After having read Sapiens and Homo Deus, I was quite keen to see the melding of an historians viewpoint and this moment in history that we find ourselves in with the rise of AI.
Harari has pointed out in his earlier works that the capability that marks the rise of our species is the telling of stories. The capability to hold in the minds of many, the same narrative that explains your current circumstance and gives a guide on how to act.
He slightly reframes this observation in Nexus to cast the story as information and the institution that that curates it as an information network.
I like the fact that he points out that the study of history is not the study of what happened, but the study of change and therefore gives the historian a seat at the table with the futurists.
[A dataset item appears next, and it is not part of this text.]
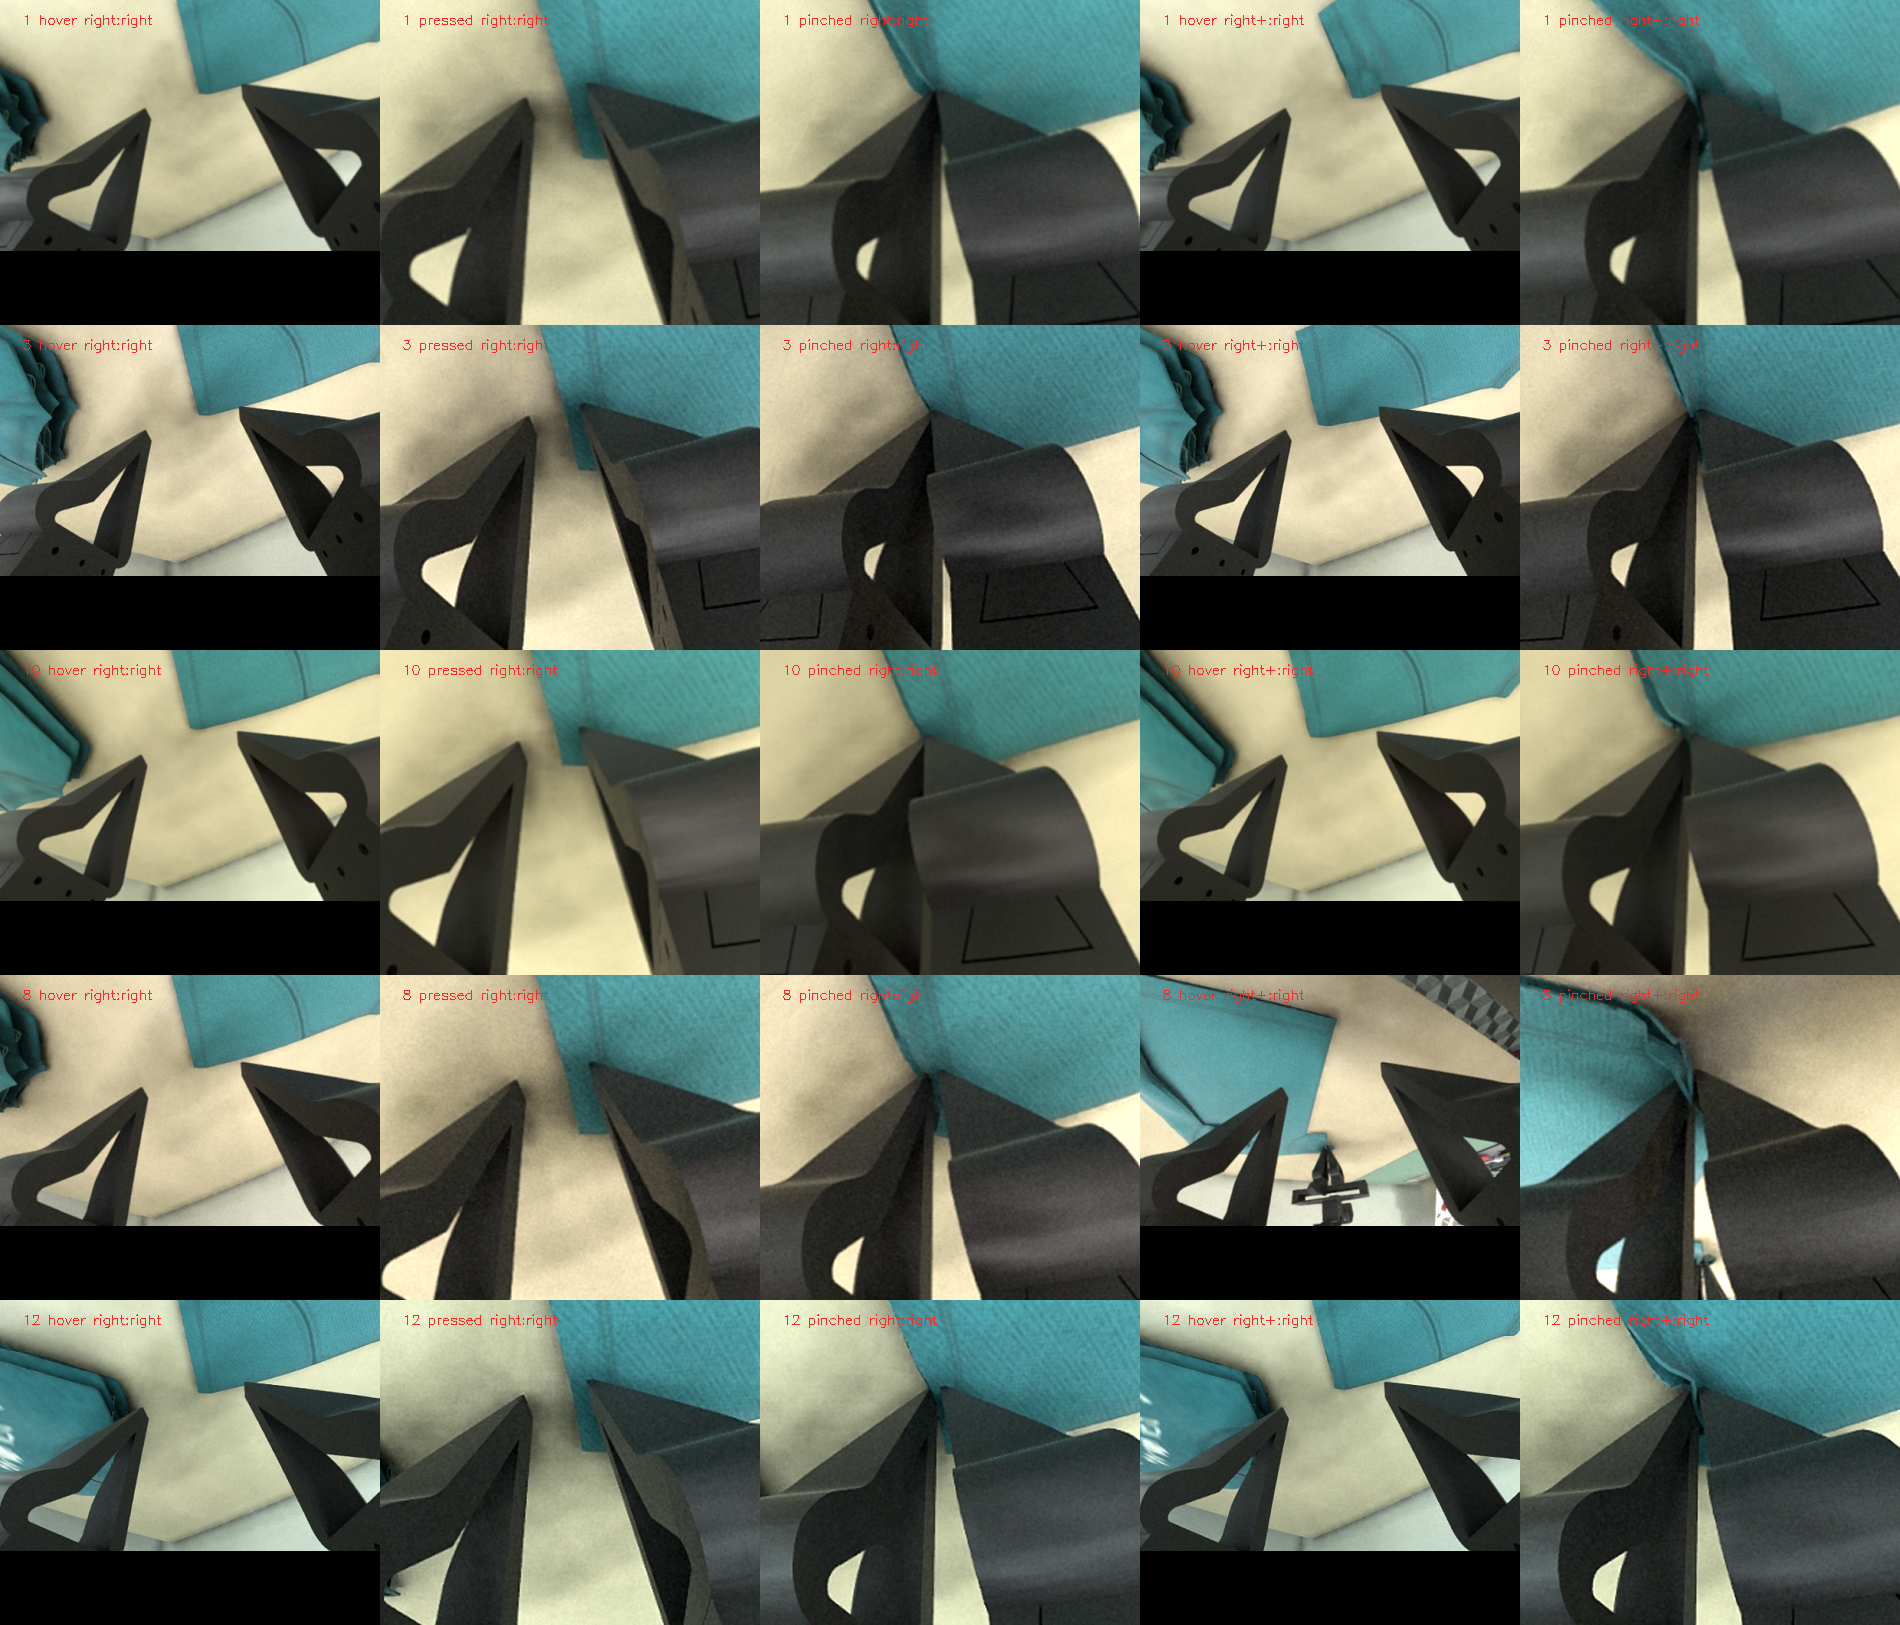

The book examines the struggles of these information network institutions, to maintain order through information flows. He makes clear the difference between information and truth. He examines the tension in how you organize information flows between distributed (democratic) information flows and centralized (authoritarian) information flows.
The book examines the changes in the information flows when some of the stories are created by non human intelligences, and warns that we have to be very deliberate as our culture is first aped and then maybe lead by an alien intelligence.
I found it a very valid contribution to the public discussion on AI. It does not attempt to explain technical details of AI. It does make lots of parallels to human organization problems down the ages and how information flows caused them or relieved them. I very much like the fact that Harari does not try and conflate consciousness and intelligence, and makes it clear that something can be trying to appear conscious without being conscious.
I think he fell short of examining human organization as an information system in and of itself. While we may find the stories and objectives that an alien intelligence adopts strange, I think we also find the myths, stories and objectives from one age to another are hard to fathom. For example, the tiny Micronesian island of Yap stores its wealth in immobile carved stones. We might find how they ascribe value hard to understand, and they would presumably find a defined benefit pension hard to understand.